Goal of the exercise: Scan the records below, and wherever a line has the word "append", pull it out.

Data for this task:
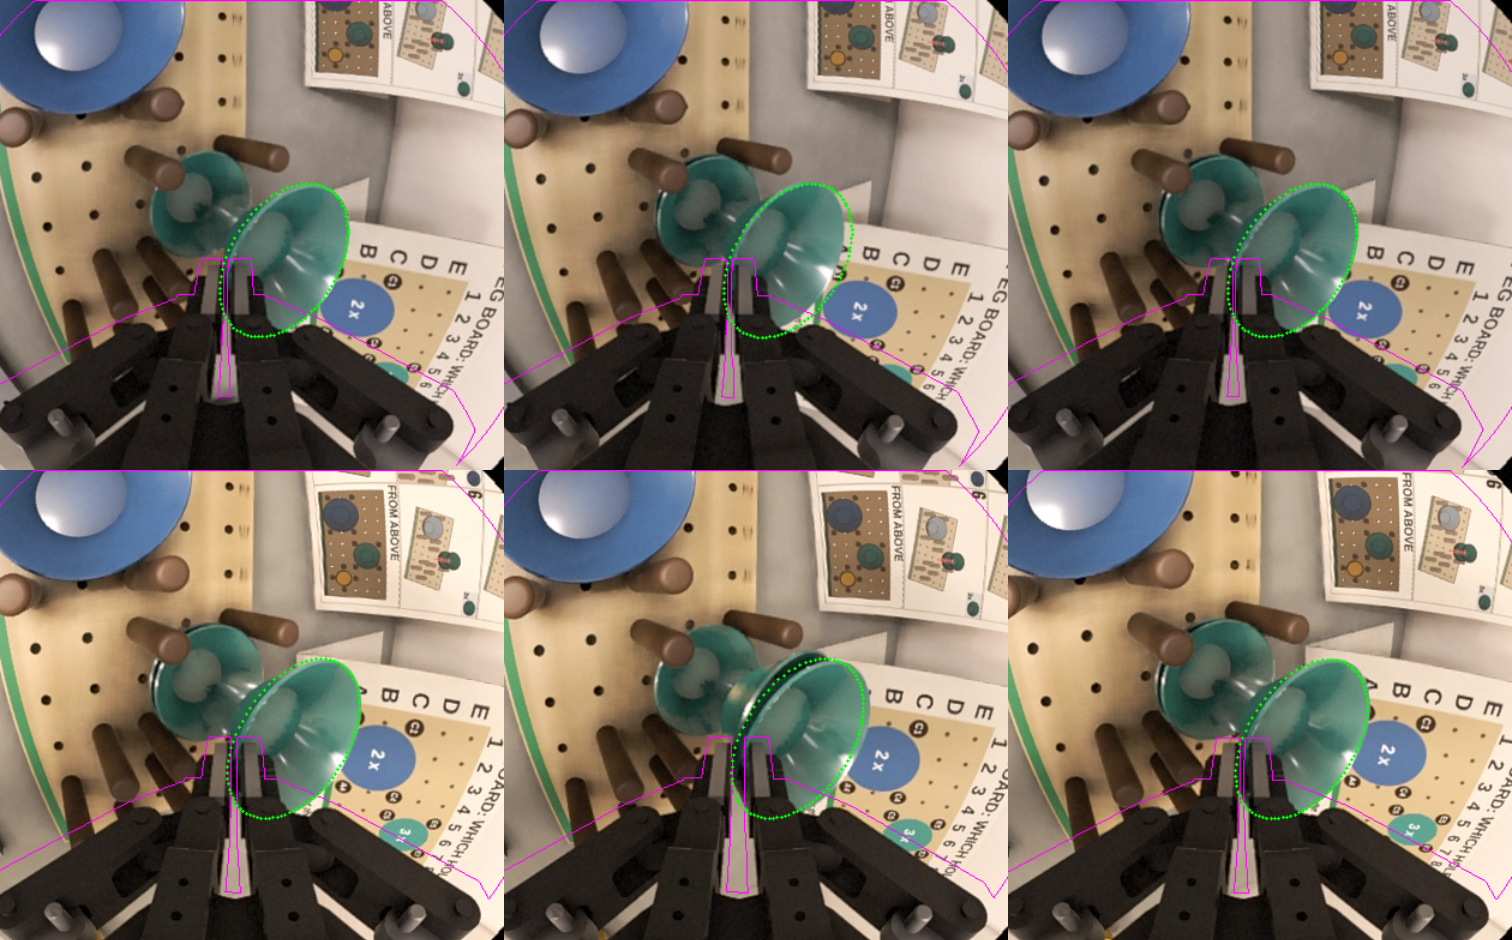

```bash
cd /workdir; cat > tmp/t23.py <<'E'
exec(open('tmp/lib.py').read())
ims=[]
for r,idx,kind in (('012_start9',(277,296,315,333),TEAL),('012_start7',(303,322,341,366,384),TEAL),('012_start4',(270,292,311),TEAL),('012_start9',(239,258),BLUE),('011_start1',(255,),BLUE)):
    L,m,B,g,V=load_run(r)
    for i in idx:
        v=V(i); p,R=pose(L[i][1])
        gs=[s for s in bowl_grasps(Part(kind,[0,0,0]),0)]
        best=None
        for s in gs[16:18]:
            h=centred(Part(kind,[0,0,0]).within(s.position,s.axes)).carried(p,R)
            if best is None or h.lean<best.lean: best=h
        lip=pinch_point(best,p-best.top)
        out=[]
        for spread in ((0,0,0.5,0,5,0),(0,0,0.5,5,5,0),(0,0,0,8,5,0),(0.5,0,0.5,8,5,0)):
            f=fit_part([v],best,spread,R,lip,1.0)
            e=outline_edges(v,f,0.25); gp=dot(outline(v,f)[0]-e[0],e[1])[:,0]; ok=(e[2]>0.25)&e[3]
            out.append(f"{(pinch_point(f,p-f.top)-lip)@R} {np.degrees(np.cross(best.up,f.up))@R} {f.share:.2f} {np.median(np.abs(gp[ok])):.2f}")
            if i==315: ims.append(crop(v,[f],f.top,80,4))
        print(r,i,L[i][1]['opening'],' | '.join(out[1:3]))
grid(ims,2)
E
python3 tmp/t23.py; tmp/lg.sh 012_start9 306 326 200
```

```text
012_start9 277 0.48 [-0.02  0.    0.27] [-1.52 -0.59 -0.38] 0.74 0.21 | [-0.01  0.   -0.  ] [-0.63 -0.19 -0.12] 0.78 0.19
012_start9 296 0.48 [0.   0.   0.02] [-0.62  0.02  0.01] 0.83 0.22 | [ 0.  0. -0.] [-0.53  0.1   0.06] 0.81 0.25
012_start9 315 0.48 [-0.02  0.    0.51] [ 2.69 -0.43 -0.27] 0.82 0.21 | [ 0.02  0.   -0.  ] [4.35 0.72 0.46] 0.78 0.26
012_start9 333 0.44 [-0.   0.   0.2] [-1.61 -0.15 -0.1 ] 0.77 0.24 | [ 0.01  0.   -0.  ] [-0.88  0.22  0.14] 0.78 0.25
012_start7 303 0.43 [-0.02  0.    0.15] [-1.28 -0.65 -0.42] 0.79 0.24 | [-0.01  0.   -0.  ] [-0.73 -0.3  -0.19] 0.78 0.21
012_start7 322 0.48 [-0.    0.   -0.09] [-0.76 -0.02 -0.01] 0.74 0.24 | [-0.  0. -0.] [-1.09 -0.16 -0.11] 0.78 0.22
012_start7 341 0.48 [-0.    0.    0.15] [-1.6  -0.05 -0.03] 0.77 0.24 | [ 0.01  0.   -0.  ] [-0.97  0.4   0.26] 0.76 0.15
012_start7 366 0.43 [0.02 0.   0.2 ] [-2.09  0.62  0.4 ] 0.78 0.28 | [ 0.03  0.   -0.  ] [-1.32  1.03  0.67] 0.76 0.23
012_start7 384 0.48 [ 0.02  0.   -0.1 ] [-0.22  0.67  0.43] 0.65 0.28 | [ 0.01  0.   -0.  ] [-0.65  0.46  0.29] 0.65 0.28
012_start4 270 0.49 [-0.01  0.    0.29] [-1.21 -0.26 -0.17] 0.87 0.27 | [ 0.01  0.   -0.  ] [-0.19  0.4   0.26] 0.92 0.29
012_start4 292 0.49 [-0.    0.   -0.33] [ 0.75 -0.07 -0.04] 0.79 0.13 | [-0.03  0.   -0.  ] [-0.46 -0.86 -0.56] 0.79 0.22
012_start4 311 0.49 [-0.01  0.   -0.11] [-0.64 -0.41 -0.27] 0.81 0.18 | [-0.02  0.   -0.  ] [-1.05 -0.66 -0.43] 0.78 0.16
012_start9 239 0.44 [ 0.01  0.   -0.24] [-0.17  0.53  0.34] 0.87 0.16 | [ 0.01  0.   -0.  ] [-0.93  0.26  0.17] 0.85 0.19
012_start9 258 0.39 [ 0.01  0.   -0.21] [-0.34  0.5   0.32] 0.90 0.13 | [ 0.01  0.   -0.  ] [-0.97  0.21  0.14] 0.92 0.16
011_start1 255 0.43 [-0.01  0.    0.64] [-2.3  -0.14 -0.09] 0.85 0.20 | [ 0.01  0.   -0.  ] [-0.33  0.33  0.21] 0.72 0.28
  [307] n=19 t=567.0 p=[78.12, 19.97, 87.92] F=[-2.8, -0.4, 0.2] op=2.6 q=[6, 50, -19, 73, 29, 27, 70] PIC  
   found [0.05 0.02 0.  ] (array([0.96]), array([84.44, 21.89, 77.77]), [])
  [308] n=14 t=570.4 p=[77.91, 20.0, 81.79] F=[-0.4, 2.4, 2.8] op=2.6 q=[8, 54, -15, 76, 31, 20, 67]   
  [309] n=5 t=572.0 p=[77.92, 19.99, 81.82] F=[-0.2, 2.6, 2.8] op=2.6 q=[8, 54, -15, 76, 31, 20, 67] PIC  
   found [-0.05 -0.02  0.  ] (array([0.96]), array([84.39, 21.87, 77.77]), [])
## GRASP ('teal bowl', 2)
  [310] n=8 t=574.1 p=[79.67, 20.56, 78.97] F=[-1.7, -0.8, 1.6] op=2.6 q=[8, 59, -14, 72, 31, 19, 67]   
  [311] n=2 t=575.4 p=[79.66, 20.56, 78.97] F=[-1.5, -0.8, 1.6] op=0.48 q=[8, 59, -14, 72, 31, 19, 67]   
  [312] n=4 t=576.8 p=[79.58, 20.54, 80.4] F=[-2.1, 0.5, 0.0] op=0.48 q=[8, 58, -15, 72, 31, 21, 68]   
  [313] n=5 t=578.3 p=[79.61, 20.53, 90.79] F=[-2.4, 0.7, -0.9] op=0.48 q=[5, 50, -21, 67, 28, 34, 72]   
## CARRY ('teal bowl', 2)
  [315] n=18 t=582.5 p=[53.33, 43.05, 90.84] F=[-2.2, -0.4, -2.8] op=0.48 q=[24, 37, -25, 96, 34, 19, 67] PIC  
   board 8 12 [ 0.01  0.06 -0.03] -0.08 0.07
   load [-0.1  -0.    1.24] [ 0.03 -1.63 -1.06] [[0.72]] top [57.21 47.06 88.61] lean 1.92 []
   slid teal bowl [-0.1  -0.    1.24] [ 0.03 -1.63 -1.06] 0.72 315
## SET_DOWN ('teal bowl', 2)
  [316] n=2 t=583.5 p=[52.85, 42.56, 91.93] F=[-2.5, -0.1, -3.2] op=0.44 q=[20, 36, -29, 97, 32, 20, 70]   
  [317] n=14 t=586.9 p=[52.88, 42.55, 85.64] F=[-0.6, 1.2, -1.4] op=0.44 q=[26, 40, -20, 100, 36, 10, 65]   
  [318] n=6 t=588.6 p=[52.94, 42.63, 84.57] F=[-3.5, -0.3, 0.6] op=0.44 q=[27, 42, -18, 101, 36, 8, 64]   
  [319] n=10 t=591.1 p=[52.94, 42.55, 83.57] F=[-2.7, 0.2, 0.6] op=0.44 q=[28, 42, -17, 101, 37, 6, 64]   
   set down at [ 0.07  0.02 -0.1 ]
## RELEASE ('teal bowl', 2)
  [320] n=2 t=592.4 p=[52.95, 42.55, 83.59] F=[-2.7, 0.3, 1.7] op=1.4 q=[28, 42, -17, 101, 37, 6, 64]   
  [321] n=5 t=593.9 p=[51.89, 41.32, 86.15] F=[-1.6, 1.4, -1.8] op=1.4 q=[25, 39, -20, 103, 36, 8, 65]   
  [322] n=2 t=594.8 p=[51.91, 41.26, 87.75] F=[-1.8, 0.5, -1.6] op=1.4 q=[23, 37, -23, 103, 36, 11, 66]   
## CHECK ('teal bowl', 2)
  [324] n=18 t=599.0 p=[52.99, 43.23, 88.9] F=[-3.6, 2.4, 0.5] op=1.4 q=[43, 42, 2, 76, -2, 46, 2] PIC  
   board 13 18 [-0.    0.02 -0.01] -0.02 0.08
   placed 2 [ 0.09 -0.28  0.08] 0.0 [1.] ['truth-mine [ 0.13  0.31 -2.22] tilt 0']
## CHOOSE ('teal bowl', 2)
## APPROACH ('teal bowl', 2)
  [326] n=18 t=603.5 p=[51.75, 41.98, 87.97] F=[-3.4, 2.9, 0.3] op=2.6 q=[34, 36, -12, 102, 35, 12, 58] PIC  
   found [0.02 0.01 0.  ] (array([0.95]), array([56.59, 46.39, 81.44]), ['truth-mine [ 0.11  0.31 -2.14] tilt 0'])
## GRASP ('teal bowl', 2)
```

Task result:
            out.append(f"{(pinch_point(f,p-f.top)-lip)@R} {np.degrees(np.cross(best.up,f.up))@R} {f.share:.2f} {np.median(np.abs(gp[ok])):.2f}")
            if i==315: ims.append(crop(v,[f],f.top,80,4))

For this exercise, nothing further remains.